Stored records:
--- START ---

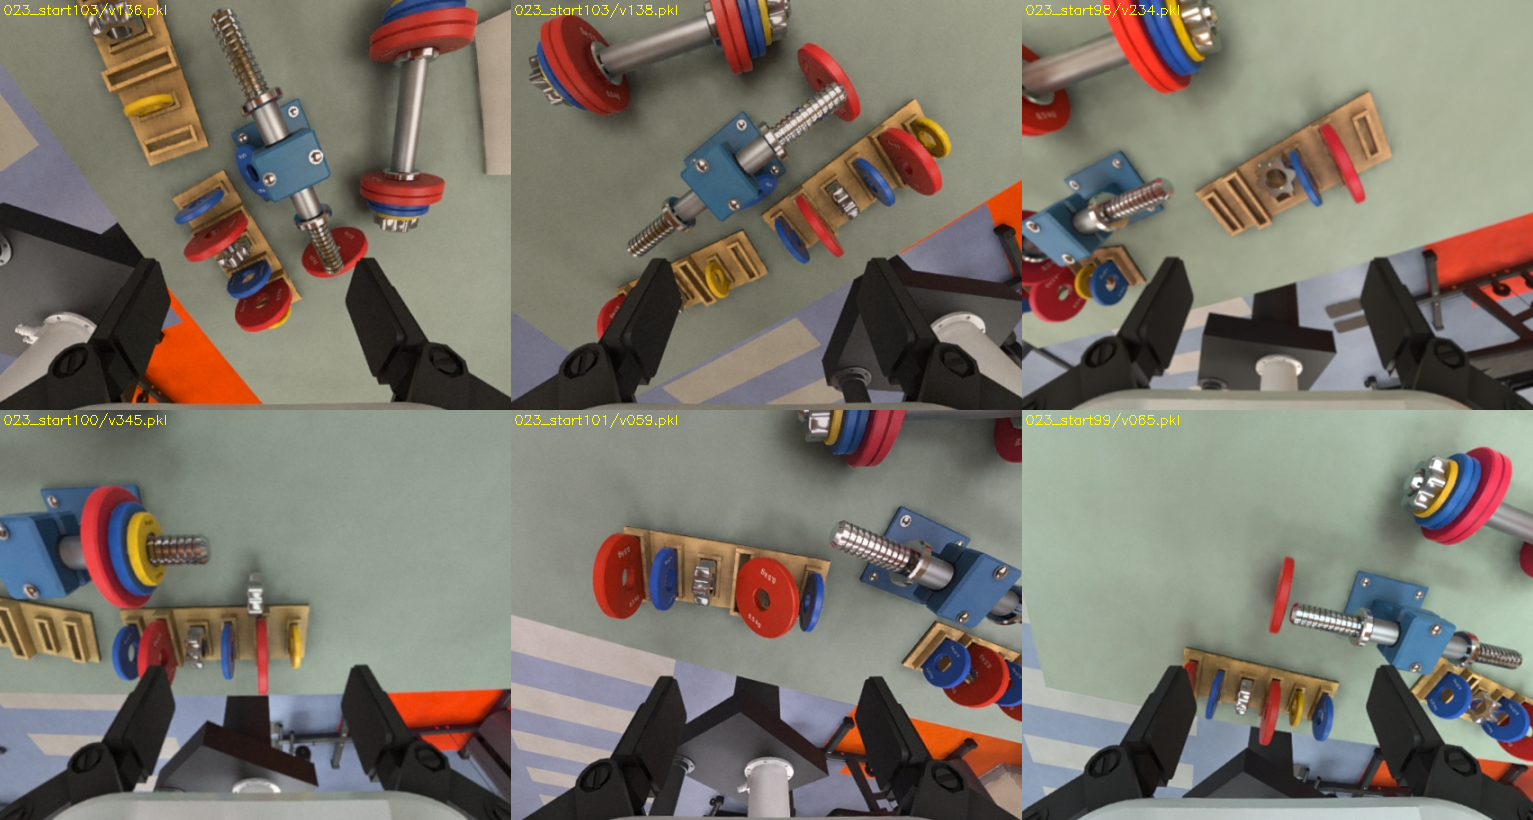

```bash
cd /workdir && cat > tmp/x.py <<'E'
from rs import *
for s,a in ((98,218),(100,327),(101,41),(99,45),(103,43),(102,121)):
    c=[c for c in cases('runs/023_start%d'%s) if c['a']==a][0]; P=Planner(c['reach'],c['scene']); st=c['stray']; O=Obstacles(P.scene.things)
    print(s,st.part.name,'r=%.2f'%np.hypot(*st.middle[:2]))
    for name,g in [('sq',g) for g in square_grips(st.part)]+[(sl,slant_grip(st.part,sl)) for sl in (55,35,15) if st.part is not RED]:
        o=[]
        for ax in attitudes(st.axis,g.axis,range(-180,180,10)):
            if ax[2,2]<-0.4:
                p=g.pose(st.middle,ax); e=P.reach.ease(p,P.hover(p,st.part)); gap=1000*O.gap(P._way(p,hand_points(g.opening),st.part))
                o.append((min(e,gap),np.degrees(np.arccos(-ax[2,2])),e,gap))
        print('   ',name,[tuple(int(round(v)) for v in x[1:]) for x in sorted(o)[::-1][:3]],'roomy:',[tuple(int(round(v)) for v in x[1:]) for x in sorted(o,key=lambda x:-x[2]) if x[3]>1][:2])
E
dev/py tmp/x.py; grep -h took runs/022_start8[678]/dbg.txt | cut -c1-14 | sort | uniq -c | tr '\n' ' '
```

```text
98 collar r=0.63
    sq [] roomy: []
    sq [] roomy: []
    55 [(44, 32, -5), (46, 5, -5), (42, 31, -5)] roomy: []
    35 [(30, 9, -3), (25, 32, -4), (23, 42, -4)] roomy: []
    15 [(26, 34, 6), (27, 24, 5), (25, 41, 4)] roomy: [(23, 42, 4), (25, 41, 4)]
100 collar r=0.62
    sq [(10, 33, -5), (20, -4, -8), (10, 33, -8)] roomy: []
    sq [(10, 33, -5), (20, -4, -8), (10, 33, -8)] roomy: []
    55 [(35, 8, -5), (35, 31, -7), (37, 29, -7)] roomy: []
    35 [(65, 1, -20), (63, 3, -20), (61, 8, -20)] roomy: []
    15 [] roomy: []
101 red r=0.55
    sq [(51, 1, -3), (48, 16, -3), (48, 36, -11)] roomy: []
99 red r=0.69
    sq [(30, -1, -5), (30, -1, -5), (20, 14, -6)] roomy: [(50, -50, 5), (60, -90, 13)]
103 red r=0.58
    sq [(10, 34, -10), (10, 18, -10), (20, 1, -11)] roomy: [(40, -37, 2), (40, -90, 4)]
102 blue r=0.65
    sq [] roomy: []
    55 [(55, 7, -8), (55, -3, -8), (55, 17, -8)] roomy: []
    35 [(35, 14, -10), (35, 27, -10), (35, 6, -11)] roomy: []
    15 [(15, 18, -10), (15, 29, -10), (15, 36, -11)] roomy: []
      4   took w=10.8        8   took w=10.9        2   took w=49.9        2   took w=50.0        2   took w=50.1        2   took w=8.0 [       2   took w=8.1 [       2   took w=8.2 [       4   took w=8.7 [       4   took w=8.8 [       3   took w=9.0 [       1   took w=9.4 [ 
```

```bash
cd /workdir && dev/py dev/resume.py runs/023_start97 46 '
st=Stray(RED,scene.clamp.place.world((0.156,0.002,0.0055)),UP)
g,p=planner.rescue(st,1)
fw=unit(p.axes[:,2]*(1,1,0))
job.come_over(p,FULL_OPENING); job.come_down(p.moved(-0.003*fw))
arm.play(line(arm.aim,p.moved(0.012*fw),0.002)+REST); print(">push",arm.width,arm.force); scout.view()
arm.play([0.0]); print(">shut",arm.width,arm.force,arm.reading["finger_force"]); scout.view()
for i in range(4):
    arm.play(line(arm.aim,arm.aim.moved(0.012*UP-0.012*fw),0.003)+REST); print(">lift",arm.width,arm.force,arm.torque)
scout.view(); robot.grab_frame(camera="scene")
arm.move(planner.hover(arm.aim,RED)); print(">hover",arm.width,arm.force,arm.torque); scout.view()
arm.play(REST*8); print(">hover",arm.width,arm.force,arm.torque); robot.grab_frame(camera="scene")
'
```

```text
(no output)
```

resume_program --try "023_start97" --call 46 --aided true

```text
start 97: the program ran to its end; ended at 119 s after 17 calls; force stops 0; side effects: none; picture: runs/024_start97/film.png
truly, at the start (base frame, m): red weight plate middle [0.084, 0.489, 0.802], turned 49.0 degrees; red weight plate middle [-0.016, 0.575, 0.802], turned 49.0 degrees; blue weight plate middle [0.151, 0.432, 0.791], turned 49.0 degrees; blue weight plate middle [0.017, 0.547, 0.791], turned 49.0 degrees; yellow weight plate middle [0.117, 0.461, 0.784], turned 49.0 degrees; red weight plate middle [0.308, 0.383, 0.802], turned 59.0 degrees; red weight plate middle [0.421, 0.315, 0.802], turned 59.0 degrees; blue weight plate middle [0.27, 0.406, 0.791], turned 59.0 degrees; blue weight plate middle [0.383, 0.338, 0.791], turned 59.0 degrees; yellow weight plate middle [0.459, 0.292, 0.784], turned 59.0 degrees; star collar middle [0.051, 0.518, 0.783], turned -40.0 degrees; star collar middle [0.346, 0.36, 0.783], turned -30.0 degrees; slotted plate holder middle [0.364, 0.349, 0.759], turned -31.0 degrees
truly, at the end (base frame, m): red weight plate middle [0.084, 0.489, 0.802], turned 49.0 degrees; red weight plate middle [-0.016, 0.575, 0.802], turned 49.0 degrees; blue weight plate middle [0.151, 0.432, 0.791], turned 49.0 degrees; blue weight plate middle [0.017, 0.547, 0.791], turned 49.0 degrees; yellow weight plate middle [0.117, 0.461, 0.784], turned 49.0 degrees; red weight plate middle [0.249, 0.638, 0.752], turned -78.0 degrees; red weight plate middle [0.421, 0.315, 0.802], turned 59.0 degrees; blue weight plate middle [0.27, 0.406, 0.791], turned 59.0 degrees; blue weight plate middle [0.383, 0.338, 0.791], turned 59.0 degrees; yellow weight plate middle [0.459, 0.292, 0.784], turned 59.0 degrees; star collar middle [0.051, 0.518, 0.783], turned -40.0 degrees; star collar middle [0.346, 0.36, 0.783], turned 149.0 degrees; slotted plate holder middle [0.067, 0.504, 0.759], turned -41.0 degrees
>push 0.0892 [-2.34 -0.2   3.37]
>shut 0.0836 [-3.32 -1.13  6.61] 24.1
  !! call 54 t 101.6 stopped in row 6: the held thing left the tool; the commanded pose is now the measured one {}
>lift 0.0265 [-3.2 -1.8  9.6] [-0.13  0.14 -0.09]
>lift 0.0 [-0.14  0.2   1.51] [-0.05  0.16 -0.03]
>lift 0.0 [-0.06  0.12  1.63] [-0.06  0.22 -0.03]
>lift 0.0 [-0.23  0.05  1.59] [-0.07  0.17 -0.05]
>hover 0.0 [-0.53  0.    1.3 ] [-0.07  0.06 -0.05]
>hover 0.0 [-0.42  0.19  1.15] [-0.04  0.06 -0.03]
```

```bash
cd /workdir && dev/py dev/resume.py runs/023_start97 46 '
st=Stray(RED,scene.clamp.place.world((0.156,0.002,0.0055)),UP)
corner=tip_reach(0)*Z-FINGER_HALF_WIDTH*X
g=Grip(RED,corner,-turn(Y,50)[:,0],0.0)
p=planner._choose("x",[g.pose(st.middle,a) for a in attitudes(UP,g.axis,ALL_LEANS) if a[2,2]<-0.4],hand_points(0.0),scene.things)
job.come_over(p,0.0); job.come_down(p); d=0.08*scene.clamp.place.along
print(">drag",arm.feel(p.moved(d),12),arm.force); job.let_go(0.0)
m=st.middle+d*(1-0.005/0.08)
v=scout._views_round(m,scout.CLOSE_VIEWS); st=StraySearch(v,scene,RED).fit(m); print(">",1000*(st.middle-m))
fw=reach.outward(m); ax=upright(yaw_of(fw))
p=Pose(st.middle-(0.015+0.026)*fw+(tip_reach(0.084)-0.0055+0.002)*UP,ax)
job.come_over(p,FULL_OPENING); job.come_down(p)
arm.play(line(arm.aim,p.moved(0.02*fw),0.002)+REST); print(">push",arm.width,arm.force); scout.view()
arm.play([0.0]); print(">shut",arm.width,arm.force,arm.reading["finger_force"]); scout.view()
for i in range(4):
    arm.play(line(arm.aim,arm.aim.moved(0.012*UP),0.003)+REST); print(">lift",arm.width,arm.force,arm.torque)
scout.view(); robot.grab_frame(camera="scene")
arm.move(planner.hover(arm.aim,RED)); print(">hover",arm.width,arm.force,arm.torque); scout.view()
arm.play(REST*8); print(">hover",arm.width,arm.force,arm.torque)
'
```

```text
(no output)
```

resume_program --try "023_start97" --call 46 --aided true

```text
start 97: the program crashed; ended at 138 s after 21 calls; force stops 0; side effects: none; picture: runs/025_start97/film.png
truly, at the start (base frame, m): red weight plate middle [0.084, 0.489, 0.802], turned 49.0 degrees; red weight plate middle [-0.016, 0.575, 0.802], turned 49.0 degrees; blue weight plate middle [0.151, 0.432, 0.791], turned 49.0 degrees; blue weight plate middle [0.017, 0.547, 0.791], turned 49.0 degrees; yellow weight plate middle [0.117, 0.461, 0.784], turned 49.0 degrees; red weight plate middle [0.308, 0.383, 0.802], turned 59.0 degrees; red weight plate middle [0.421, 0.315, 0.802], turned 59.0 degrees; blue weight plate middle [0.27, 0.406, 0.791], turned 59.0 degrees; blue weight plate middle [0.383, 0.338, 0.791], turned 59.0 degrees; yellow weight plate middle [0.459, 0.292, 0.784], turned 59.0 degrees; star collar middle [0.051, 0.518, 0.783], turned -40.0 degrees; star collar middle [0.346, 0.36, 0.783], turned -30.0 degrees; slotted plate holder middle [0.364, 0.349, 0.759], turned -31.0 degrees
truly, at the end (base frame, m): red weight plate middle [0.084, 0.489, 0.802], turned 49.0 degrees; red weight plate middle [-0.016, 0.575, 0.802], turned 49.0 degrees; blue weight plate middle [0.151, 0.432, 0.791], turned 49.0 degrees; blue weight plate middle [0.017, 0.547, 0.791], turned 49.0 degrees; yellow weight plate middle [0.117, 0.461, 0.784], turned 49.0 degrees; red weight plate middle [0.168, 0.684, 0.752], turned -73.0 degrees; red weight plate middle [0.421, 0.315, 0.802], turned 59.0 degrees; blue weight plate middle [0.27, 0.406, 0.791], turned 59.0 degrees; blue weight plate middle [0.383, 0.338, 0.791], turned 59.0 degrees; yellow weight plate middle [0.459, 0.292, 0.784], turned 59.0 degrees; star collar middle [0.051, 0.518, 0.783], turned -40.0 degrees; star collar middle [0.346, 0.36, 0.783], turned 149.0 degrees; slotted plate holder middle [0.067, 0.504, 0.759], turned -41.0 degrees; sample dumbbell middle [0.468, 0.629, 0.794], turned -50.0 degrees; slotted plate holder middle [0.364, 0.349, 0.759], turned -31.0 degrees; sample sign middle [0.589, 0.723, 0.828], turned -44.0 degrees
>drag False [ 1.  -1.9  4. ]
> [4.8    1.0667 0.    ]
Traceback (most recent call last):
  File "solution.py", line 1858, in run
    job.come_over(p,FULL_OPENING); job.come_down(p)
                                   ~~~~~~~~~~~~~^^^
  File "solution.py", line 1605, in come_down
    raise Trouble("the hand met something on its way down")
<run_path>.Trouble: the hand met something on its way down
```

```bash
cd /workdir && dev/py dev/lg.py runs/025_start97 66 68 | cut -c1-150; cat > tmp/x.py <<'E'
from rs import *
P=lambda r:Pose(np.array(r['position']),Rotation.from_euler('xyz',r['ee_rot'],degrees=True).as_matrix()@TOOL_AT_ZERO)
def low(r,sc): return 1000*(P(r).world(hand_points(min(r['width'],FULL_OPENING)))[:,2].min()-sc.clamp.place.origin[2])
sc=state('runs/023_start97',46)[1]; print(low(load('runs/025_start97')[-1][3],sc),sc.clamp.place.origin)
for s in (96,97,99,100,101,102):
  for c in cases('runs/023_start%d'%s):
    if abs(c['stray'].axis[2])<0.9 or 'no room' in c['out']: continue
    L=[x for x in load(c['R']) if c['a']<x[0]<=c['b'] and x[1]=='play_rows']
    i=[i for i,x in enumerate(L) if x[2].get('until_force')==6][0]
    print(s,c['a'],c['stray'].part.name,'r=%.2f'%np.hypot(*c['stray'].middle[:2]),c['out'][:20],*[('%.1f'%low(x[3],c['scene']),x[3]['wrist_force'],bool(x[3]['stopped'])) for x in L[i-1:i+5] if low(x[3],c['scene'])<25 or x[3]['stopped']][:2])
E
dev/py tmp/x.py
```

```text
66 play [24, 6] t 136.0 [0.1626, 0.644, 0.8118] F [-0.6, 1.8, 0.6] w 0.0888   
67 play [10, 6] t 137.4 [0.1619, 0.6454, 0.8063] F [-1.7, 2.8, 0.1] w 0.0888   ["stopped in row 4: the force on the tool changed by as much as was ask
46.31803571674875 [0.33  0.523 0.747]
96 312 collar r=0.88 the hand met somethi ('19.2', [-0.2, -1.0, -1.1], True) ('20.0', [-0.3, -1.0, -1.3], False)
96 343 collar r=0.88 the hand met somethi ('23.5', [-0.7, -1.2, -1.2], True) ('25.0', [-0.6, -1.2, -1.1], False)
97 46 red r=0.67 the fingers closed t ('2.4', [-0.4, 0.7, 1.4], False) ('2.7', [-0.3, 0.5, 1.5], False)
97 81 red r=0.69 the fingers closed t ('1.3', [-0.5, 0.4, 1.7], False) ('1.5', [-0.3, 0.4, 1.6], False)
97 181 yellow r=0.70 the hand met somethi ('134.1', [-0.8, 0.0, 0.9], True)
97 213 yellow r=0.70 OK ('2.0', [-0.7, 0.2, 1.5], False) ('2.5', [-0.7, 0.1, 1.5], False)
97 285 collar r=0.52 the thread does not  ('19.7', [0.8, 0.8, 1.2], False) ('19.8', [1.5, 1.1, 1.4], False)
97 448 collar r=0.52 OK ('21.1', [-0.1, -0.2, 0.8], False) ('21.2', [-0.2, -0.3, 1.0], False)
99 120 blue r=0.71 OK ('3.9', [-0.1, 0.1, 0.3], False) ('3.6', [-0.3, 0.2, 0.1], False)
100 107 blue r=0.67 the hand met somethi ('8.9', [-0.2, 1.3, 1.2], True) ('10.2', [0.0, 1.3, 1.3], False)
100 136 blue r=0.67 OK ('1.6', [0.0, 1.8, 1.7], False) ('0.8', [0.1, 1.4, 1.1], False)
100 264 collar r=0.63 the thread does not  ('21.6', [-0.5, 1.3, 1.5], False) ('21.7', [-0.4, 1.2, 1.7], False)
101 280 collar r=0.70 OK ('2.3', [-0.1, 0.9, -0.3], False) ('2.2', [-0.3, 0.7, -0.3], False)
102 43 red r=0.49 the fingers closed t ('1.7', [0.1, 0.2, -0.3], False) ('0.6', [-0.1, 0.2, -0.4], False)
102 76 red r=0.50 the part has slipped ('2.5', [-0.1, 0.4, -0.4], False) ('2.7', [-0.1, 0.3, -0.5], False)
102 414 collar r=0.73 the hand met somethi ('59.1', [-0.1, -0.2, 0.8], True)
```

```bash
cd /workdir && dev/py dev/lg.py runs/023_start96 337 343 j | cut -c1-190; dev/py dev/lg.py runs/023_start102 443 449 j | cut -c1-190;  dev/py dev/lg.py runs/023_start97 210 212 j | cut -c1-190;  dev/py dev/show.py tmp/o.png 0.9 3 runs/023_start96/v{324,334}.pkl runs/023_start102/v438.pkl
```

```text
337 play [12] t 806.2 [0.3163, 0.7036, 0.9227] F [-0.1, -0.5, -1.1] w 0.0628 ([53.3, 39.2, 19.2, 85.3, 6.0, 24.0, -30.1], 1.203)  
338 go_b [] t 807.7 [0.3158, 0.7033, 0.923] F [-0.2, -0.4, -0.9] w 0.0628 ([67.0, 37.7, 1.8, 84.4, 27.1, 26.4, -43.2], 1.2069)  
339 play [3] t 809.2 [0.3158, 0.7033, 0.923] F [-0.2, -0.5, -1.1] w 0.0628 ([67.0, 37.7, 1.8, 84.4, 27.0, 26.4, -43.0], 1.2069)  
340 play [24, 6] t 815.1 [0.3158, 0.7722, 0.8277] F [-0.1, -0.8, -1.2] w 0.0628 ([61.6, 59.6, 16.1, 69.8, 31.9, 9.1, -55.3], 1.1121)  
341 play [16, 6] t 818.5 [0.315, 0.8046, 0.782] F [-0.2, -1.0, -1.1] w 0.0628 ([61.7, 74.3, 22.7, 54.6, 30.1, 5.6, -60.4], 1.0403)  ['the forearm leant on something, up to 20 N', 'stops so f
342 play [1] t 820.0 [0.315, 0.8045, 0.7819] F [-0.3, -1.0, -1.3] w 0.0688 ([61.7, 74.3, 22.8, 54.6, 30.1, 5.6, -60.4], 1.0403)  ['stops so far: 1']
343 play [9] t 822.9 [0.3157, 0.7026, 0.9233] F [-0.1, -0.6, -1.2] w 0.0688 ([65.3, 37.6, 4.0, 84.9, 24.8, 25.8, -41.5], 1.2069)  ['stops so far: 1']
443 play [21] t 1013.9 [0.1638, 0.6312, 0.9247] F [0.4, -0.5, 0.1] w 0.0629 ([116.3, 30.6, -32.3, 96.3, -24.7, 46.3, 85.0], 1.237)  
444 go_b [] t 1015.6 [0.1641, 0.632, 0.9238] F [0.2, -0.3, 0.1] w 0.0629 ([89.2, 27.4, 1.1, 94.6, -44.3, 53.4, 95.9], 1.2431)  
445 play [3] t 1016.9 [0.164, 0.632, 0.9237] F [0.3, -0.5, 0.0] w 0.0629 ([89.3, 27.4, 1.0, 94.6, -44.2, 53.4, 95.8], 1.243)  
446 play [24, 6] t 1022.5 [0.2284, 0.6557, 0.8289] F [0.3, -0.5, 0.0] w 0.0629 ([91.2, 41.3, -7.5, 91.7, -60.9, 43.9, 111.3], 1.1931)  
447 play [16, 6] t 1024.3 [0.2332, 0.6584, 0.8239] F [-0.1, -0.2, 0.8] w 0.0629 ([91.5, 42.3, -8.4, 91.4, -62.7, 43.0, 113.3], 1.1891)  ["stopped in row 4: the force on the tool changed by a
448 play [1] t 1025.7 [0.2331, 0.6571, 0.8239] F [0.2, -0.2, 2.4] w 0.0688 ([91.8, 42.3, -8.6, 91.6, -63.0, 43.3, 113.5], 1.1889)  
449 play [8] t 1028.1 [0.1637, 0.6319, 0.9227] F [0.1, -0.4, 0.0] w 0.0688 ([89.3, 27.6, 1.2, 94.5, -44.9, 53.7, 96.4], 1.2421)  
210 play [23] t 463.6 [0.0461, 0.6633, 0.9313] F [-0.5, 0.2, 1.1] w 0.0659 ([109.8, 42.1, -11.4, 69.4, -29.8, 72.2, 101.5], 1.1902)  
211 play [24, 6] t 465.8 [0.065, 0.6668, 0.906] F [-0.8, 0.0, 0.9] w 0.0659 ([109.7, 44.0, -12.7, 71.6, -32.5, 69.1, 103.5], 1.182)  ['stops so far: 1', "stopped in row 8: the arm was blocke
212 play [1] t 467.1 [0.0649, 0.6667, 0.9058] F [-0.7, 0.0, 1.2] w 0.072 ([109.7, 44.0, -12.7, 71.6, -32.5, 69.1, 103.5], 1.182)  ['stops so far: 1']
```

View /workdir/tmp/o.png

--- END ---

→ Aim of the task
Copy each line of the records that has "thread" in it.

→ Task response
97 285 collar r=0.52 the thread does not  ('19.7', [0.8, 0.8, 1.2], False) ('19.8', [1.5, 1.1, 1.4], False)
100 264 collar r=0.63 the thread does not  ('21.6', [-0.5, 1.3, 1.5], False) ('21.7', [-0.4, 1.2, 1.7], False)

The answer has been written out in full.